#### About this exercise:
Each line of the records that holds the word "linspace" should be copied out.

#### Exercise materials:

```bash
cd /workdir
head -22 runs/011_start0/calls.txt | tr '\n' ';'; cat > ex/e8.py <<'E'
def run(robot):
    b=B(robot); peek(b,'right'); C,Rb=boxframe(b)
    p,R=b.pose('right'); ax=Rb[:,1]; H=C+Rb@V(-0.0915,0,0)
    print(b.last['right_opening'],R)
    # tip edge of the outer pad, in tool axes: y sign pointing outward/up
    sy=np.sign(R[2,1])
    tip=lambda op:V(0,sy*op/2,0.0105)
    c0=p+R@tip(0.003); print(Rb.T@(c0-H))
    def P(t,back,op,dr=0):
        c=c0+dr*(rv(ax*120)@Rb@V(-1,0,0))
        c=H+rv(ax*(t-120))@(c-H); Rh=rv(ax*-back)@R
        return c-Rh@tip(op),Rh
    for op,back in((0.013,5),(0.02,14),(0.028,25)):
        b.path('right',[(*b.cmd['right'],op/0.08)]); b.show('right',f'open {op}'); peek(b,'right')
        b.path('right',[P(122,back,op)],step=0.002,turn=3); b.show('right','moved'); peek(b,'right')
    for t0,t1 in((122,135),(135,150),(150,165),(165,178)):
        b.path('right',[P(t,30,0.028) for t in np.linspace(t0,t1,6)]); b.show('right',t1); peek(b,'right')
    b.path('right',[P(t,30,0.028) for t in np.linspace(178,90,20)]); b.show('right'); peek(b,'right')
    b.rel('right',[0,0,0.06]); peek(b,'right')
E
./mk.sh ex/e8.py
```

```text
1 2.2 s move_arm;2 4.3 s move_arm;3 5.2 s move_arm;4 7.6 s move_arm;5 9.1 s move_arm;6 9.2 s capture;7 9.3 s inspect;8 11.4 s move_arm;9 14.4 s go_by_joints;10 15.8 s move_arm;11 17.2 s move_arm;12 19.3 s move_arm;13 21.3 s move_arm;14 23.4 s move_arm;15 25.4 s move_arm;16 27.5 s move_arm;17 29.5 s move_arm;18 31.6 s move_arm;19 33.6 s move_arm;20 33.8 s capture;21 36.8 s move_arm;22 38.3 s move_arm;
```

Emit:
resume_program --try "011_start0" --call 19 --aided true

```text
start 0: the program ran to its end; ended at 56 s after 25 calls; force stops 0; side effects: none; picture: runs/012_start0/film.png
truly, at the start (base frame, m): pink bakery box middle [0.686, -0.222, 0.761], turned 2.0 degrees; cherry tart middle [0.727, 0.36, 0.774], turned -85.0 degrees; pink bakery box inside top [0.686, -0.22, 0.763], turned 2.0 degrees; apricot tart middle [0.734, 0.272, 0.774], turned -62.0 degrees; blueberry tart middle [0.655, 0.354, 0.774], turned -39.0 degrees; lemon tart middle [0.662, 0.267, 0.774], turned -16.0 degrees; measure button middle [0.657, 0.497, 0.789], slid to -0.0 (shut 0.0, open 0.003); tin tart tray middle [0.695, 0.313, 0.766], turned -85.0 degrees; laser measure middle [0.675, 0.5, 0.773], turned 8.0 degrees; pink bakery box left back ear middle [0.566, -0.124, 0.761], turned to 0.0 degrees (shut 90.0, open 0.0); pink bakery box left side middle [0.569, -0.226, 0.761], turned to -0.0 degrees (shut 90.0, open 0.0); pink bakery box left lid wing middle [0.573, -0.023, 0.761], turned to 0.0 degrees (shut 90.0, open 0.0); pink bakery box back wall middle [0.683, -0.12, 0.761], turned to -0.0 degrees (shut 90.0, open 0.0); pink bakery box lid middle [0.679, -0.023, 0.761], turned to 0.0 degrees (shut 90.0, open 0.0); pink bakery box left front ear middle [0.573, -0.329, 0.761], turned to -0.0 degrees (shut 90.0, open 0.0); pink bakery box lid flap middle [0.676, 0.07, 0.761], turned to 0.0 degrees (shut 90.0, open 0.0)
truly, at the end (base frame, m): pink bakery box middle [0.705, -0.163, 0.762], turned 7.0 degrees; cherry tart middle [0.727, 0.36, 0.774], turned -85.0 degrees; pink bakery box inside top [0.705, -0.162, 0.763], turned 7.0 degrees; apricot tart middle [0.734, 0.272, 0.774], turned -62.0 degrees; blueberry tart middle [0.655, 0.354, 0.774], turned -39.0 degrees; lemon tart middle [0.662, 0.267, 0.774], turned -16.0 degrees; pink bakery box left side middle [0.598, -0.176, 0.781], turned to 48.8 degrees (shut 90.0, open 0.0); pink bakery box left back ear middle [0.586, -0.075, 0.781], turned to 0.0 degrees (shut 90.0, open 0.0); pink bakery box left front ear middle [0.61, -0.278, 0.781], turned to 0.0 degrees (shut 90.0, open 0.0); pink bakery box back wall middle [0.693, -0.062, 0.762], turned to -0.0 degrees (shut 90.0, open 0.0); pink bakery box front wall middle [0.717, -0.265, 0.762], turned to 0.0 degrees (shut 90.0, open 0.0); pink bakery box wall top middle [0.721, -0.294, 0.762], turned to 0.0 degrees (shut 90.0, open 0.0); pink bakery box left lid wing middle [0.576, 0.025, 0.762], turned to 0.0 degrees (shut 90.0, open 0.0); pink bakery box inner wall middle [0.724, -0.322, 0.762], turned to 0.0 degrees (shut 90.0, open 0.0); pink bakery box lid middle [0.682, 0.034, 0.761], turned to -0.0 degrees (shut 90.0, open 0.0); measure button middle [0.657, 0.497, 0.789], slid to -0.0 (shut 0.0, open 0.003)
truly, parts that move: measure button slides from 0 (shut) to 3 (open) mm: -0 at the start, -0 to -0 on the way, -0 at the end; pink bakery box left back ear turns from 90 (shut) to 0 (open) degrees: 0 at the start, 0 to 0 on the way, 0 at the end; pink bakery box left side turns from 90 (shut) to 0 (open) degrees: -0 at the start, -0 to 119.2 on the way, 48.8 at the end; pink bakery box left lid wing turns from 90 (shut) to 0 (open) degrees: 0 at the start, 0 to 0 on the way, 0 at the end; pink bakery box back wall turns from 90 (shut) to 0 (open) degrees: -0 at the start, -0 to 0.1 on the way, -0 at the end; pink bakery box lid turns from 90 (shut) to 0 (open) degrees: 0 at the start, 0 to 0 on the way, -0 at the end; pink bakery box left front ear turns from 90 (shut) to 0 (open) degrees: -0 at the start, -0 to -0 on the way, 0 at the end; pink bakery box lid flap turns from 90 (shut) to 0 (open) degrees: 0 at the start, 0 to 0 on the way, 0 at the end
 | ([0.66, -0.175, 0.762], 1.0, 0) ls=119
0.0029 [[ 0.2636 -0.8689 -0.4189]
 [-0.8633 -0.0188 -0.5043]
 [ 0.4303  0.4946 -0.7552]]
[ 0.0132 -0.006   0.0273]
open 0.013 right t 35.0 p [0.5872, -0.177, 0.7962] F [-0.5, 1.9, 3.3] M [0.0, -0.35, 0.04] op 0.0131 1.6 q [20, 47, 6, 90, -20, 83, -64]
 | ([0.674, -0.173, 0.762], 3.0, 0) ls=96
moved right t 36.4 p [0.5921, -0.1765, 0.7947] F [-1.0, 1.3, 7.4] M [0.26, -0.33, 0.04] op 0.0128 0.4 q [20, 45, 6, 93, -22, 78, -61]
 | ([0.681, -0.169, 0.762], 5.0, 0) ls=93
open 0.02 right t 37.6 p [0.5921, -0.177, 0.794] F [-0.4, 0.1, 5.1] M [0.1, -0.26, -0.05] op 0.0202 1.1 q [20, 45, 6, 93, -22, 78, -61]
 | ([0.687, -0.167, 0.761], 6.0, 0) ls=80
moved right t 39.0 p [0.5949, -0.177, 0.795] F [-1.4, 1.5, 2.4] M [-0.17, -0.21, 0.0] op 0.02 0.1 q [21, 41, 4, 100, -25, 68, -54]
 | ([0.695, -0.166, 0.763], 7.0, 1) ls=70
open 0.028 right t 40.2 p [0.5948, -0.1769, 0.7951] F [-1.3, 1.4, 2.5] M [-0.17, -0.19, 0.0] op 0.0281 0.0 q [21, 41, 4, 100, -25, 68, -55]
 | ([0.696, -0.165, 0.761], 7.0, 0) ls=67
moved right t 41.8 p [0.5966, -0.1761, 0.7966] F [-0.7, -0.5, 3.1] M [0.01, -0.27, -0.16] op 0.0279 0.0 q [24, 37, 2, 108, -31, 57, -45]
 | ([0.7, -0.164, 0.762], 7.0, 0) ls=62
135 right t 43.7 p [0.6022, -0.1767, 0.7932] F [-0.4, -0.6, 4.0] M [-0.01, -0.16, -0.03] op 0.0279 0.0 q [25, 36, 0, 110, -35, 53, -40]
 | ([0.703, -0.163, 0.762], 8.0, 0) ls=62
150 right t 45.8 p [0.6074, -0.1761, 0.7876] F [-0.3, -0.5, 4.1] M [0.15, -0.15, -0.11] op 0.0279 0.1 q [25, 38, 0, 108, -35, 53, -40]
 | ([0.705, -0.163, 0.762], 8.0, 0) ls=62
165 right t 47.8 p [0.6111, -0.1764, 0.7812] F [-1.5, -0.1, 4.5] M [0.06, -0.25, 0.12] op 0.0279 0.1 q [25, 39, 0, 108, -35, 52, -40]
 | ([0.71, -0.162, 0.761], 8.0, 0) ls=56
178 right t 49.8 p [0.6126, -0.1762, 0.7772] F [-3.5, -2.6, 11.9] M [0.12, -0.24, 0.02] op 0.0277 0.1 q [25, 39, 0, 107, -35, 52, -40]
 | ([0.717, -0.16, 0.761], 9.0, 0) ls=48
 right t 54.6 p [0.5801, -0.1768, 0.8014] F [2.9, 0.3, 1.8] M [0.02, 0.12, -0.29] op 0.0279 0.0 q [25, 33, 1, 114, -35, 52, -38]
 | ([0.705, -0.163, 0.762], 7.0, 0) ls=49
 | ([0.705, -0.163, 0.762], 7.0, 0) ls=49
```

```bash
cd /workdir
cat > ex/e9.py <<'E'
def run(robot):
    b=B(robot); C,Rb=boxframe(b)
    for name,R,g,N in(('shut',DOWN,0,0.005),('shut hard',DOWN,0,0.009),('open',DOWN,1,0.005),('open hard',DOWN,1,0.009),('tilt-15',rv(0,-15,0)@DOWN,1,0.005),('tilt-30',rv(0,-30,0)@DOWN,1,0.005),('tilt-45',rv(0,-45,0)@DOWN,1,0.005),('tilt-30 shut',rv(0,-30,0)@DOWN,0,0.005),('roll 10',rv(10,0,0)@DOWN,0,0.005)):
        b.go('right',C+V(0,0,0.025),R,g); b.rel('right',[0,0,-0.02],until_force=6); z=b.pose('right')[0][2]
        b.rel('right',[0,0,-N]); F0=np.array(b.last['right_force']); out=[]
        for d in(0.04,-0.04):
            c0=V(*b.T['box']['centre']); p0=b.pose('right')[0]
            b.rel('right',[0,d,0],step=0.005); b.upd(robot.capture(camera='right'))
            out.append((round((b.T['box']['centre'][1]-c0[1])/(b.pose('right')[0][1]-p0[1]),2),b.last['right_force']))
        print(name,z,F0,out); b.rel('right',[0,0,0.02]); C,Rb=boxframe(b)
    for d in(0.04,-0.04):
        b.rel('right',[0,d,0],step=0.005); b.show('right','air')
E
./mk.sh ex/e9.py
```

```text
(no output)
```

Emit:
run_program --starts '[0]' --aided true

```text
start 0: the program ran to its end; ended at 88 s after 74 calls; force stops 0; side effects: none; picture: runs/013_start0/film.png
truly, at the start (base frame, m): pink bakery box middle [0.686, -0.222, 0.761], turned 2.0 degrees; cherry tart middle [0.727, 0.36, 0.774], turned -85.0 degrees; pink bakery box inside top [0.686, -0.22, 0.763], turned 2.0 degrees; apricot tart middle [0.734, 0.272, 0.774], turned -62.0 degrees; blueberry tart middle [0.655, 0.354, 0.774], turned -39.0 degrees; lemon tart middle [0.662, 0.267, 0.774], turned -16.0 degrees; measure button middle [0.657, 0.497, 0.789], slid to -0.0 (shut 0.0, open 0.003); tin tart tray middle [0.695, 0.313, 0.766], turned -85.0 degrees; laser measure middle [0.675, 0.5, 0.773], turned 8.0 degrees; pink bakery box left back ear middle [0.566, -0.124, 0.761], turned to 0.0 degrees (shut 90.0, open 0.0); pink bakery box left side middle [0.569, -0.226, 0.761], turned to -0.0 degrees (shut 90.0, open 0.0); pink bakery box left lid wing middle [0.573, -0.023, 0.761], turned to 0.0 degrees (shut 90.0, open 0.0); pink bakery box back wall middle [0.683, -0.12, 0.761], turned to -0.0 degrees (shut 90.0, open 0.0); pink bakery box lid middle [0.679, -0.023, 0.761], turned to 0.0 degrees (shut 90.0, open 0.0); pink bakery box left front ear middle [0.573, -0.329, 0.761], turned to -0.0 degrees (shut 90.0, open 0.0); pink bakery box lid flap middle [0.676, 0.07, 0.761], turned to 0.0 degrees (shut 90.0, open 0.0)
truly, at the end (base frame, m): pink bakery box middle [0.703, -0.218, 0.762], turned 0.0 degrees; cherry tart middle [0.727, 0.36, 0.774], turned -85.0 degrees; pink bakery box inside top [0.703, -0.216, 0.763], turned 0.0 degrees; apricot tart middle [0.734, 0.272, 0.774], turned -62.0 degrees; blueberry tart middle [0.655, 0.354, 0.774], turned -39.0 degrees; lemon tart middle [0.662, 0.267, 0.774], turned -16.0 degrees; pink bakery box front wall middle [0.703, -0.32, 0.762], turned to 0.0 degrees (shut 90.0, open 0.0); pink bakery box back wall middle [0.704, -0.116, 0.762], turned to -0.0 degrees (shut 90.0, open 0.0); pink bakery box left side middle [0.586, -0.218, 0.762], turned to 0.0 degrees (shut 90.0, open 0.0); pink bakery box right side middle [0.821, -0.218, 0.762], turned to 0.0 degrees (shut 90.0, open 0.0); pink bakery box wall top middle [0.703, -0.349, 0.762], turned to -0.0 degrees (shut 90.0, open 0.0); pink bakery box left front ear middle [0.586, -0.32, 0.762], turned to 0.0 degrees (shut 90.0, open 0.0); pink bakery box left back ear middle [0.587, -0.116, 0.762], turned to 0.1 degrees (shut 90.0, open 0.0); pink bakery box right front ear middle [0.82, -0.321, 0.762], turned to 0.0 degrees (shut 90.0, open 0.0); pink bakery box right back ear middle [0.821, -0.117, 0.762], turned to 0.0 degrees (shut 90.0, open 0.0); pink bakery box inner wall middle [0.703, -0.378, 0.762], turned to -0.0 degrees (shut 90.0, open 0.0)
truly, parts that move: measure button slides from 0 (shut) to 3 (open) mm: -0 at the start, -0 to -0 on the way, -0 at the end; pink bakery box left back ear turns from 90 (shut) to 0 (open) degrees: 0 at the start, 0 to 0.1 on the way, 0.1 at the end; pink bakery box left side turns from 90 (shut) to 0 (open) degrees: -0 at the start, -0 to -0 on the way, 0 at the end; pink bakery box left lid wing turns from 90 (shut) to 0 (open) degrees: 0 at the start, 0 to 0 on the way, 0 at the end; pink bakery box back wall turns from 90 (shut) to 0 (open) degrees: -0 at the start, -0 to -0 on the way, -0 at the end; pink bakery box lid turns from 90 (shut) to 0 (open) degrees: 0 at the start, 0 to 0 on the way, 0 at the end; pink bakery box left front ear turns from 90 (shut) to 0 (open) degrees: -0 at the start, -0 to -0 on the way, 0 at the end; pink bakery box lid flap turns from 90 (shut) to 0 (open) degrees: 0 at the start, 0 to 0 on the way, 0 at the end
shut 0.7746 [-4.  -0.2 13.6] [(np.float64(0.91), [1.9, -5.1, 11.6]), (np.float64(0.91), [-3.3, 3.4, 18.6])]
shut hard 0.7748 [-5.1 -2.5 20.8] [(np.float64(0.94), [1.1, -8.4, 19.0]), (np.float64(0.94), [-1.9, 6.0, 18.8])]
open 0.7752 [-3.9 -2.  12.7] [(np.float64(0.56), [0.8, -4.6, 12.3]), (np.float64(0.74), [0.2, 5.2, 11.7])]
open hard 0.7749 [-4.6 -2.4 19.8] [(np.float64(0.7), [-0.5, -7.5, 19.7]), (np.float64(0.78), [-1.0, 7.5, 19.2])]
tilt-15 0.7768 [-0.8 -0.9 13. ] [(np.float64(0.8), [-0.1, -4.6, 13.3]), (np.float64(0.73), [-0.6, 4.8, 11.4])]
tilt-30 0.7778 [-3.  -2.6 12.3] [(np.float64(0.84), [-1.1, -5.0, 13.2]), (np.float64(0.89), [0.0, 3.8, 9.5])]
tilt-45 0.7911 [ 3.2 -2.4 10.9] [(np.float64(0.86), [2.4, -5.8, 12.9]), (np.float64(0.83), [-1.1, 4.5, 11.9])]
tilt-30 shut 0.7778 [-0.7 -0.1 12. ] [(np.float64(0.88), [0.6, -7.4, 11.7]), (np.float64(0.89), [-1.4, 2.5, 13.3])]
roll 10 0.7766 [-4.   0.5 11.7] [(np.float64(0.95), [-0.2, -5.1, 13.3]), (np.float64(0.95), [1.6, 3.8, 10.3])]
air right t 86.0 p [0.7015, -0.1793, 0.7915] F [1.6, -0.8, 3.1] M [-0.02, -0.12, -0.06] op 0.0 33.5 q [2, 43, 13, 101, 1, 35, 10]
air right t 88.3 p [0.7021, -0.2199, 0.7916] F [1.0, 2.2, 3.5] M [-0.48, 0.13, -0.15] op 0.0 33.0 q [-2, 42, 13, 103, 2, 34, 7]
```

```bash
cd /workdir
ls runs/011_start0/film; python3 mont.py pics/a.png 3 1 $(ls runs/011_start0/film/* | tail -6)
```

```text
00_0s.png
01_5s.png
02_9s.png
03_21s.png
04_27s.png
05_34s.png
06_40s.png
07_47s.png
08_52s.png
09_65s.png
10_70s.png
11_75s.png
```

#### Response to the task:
        b.path('right',[P(t,30,0.028) for t in np.linspace(t0,t1,6)]); b.show('right',t1); peek(b,'right')
    b.path('right',[P(t,30,0.028) for t in np.linspace(178,90,20)]); b.show('right'); peek(b,'right')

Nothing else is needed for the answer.